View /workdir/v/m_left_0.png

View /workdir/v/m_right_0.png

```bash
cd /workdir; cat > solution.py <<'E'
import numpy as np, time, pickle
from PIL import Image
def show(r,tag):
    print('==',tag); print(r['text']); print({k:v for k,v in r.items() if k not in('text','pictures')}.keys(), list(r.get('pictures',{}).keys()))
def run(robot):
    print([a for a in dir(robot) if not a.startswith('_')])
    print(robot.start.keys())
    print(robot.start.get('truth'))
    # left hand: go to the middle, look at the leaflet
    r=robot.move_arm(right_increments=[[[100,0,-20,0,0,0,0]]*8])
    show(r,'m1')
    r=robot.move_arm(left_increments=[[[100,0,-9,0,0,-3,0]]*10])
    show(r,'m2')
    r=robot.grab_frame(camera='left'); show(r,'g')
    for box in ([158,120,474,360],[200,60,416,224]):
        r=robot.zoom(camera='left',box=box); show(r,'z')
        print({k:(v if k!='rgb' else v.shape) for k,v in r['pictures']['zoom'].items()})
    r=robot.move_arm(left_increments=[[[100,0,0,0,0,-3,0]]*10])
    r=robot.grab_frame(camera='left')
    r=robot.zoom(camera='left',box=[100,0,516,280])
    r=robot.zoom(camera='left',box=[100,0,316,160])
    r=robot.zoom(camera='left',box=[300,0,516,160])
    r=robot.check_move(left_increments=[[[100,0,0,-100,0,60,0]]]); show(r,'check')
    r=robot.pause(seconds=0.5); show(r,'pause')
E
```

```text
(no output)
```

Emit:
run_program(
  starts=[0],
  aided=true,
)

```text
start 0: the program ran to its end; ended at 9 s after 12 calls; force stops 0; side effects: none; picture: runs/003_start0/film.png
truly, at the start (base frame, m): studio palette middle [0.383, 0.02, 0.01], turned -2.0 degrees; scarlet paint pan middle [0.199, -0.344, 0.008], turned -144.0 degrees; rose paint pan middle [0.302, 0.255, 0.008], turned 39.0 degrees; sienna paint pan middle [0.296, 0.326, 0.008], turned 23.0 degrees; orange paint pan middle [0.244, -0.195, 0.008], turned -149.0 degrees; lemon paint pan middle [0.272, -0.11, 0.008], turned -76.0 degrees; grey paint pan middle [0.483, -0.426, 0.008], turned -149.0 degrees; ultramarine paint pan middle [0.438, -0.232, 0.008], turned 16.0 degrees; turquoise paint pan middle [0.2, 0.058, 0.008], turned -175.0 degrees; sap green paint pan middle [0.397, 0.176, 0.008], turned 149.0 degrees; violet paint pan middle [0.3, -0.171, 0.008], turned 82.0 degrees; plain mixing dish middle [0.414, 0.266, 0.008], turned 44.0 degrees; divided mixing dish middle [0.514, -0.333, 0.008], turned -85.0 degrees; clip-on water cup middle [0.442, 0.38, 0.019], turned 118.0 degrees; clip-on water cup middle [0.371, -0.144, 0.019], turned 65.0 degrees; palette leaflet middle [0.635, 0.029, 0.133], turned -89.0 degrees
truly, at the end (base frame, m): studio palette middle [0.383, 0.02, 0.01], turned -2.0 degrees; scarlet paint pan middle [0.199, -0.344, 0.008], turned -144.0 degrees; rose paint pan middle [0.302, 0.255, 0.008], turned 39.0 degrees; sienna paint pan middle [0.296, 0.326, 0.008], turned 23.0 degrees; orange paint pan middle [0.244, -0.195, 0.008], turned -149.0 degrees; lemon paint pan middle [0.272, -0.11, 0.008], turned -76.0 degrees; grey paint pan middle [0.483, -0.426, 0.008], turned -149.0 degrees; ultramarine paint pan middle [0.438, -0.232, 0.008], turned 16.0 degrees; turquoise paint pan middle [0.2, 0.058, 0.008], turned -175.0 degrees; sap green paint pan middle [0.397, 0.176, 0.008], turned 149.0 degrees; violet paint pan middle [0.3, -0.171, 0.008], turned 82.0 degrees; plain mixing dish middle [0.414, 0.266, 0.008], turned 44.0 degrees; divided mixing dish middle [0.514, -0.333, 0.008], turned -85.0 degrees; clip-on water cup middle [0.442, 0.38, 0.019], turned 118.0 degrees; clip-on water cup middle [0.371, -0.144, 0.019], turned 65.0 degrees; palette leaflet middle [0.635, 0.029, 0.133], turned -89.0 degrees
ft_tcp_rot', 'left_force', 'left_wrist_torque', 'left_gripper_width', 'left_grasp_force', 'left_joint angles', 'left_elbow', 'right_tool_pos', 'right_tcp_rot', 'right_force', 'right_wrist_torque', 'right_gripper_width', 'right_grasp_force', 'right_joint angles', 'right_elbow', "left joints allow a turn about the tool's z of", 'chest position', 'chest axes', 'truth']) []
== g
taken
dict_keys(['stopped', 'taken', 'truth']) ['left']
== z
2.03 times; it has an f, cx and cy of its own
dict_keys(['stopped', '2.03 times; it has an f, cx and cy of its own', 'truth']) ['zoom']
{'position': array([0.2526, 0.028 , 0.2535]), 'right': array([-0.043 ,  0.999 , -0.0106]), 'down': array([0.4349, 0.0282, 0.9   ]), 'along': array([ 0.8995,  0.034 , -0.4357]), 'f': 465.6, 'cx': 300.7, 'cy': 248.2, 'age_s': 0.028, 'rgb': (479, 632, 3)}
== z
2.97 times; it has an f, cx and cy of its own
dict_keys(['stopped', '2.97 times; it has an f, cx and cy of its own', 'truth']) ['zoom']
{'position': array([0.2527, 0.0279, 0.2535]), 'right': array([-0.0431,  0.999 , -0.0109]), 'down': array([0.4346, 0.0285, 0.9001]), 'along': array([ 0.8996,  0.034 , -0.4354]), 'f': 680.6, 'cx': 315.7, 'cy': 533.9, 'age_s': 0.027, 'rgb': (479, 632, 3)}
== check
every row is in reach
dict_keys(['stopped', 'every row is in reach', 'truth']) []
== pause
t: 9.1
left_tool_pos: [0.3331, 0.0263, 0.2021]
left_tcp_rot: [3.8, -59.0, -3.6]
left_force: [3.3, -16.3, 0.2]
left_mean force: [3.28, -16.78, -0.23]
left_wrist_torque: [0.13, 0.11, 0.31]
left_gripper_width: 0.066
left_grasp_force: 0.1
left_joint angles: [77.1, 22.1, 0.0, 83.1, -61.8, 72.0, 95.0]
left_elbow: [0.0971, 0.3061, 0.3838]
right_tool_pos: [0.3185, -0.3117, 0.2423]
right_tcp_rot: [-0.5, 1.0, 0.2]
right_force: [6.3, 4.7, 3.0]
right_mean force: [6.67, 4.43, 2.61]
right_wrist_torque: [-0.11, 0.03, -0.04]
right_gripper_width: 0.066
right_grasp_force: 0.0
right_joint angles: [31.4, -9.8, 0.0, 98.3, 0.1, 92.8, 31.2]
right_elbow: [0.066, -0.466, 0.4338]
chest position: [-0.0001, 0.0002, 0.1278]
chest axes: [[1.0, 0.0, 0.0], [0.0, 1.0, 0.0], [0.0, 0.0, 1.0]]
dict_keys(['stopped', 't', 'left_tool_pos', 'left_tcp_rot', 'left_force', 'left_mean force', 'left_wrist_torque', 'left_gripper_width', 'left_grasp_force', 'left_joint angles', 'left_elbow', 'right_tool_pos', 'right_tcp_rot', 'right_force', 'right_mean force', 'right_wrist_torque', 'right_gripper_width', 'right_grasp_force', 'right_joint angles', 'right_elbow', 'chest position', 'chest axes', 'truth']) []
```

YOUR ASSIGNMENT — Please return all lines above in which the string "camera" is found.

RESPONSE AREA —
    r=robot.grab_frame(camera='left'); show(r,'g')
        r=robot.zoom(camera='left',box=box); show(r,'z')
    r=robot.grab_frame(camera='left')
    r=robot.zoom(camera='left',box=[100,0,516,280])
    r=robot.zoom(camera='left',box=[100,0,316,160])
    r=robot.zoom(camera='left',box=[300,0,516,160])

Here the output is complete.